Так прошел весь обед. Когда перешли в гостиную, канонисса, желая, по-видимому, потешиться наглостью Андзолетто, попросила его что-нибудь спеть. Он не заставил себя упрашивать и, ударив сильными пальцами по клавишам старого, дребезжащего клавесина, запел одну из тех залихватских песен, которыми оживлял интимные ужины Дзустиньяни. Слова были малопристойны, и канонисса не поняла их, но ее забавлял пыл, с каким пел Андзолетто. Граф Христиан не мог не восхититься красивым голосом певца и необычайной легкостью исполнения и теперь простодушно наслаждался, слушая его. После первой песни он попросил Андзолетто спеть еще. Альберт, сидя подле Консуэло, ничего, казалось, не слышал и не проронил ни слова. Андзолетто вообразил, будто молодой граф раздосадован и сознает, что над ним, наконец, одержали верх. Он позабыл о своем намерении разогнать слушателей непристойными ариями и, убедившись, что, либо из-за наивности хозяев, либо из-за их незнания венецианского наречия, это совершенно напрасный труд, поддался соблазну покрасоваться и запел ради удовольствия петь; кроме того, ему хотелось показать Консуэло свои успехи. Он и в самом деле подвинулся вперед в тех пределах, какие были для него доступны. Голос его, быть может, потерял свою первоначальную свежесть, разгульная жизнь лишила его юношеской мягкости, зато теперь Андзолетто лучше владел им и с большим умением преодолевал трудности, к которым его всегда влекло. Он пел хорошо и получил много похвал от графа Христиана, канониссы и даже капеллана, любителя виртуозных пассажей, не способного оценить манеру Консуэло, слишком простую и естественную, чтобы, на его взгляд, быть изысканной.

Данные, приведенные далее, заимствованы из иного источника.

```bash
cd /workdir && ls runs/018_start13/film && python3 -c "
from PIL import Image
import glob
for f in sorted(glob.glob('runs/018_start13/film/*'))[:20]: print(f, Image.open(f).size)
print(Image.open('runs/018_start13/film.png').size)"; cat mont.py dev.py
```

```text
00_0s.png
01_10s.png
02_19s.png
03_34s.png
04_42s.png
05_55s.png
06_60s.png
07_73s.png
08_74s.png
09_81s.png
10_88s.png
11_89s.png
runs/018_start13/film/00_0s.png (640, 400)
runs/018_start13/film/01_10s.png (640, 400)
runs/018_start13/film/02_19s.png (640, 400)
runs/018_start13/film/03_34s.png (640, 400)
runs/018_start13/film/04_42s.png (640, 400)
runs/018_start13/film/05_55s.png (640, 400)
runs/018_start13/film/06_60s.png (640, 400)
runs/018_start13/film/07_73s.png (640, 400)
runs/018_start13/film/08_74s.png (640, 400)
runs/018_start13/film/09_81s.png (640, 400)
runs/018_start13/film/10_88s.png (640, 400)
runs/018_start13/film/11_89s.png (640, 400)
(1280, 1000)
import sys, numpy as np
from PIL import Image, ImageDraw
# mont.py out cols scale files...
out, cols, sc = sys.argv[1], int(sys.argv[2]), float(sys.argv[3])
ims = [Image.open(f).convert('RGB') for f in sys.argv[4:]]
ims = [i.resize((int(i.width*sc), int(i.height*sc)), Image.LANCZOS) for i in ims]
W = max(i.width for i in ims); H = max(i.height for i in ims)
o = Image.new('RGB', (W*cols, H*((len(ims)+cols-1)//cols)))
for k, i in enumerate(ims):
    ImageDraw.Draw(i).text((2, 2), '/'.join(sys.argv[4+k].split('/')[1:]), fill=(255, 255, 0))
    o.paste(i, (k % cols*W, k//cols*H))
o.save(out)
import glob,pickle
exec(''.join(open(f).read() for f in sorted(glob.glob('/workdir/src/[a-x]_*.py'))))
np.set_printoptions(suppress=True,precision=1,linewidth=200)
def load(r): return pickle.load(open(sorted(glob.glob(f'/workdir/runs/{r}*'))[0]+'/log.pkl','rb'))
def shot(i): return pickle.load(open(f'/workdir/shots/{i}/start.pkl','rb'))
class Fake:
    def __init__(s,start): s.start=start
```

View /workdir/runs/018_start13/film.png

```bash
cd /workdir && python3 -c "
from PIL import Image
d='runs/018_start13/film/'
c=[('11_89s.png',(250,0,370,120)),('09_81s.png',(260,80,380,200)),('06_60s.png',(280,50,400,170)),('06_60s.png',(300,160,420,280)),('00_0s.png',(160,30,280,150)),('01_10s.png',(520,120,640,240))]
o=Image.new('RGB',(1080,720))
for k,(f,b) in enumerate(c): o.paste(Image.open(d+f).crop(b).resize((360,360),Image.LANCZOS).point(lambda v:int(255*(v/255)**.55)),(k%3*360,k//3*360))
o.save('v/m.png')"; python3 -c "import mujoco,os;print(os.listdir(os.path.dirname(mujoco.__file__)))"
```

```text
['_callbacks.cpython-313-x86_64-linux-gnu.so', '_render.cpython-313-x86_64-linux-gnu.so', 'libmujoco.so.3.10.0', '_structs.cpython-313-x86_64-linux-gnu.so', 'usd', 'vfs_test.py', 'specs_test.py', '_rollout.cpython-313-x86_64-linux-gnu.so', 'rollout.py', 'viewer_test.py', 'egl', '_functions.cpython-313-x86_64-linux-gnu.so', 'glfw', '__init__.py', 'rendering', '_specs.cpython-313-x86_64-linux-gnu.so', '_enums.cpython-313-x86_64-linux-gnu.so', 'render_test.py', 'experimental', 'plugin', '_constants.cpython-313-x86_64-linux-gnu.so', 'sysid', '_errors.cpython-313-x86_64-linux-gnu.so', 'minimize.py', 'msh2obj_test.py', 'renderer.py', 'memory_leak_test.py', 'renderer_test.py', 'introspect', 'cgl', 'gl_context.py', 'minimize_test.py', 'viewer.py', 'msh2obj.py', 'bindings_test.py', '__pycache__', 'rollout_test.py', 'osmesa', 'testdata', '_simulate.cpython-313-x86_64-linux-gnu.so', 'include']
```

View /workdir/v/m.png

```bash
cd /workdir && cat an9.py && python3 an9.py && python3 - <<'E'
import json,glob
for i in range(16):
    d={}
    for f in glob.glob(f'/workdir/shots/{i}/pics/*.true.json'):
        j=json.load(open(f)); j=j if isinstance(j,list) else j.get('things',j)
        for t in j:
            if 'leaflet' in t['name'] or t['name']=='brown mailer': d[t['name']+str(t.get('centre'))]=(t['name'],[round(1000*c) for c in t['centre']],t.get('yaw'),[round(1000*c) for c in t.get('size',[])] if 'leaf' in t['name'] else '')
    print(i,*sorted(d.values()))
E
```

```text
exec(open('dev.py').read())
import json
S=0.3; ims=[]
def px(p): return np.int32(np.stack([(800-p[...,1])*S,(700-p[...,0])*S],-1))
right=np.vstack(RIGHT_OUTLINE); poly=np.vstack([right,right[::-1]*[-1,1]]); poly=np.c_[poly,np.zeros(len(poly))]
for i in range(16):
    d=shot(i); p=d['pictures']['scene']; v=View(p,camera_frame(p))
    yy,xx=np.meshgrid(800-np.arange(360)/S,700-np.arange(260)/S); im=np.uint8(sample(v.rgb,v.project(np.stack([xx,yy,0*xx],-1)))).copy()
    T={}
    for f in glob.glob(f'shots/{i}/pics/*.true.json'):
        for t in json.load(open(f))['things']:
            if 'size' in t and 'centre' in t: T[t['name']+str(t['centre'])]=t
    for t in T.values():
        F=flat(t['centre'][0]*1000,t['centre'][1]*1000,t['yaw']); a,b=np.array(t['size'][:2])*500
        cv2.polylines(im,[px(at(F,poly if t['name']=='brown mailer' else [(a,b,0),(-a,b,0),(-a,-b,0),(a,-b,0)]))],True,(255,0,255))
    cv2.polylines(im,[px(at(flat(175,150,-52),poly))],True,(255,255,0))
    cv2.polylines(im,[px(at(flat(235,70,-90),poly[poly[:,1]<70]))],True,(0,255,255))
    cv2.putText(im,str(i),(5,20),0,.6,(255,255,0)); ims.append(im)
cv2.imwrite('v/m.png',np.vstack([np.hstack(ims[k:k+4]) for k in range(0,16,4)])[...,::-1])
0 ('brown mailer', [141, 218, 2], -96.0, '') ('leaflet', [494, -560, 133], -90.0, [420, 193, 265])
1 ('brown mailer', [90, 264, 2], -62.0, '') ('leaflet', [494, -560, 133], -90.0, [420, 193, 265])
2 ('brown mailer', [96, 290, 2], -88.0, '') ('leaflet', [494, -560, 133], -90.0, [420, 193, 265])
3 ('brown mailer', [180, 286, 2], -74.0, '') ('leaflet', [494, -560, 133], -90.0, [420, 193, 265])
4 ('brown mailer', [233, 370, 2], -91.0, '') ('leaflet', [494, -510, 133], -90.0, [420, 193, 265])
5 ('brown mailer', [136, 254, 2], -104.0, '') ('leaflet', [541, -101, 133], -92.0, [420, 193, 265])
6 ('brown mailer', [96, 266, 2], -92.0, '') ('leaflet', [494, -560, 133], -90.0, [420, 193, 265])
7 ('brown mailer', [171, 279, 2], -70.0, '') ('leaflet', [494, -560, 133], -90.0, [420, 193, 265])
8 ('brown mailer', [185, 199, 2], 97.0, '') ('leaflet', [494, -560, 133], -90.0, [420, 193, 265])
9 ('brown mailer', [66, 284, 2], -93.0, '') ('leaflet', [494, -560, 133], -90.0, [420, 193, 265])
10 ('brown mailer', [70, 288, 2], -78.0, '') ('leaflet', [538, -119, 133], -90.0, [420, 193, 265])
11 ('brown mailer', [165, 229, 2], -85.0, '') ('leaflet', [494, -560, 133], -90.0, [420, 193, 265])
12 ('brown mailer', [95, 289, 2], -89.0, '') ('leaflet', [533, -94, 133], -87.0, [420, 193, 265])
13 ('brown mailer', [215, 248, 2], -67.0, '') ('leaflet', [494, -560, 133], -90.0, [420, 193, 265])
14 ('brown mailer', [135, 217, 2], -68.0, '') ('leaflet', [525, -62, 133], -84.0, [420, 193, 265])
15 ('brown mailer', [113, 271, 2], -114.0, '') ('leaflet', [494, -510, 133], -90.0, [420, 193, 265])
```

– Вы говорили, что у него нет таланта, – сказал граф, обращаясь к Консуэло, – вы слишком строги или слишком скромны в отношении своего ученика. Он очень талантлив, и наконец-то я вижу в нем что-то общее с вами.

Добрый Христиан хотел этим маленьким триумфом Андзолетто загладить унижение, которое перенесла мнимая сестра из-за его выходок. Он усиленно подчеркивал достоинства певца, а тот слишком любил блистать, да и скверная роль, навязанная им самому себе, начала уже надоедать ему, и, заметив, что граф Альберт становится все более задумчив, Андзолетто снова сел за клавесин. Канонисса, дремавшая обыкновенно при исполнении длинных музыкальных пьес, попросила спеть еще какую-нибудь венецианскую песенку, и на этот раз Андзолетто выбрал более приличную. Он знал, что лучше всего ему удавались народные песни. Даже у Консуэло особенности венецианского наречия не звучали так естественно и отчетливо, как у этого сына лагун, прирожденного певца и мима.

Он так чудесно изображал то грубоватую вольность рыбаков Истрии, то остроумную, удалую бесшабашность гондольеров Венеции, что невозможно было без живого интереса слушать его и смотреть на него. Его красивое, подвижное и выразительное лицо становилось то суровым и гордым, как у первых, то ласковым и насмешливо-веселым, как у вторых. Его безвкусный, кокетливый наряд, от которого за милю отдавало Венецией, еще усиливал впечатление и в данный момент не только не портил его, но, напротив, ему шел. Консуэло, вначале безразличная, вскоре вынуждена была притвориться холодной и рассеянной. Волнение все более и более охватывало ее. В Андзолетто она узнавала всю Венецию, а в этой Венеции – всего Андзолетто прежних дней, с его беспечным нравом, целомудренной любовью и ребяческой гордостью. Глаза ее наполнились слезами, а забавные пассажи Андзолетто, смешившие других, будили в ее сердце глубокую нежность.

После народных песен граф Христиан попросил Андзолетто исполнить духовные.

– О, что касается этих песнопений, я знаю все, какие только исполняются в Венеции, но они на два голоса, и если сестра – а она тоже их знает – не захочет петь со мной, то я не смогу исполнить желание ваших сиятельств.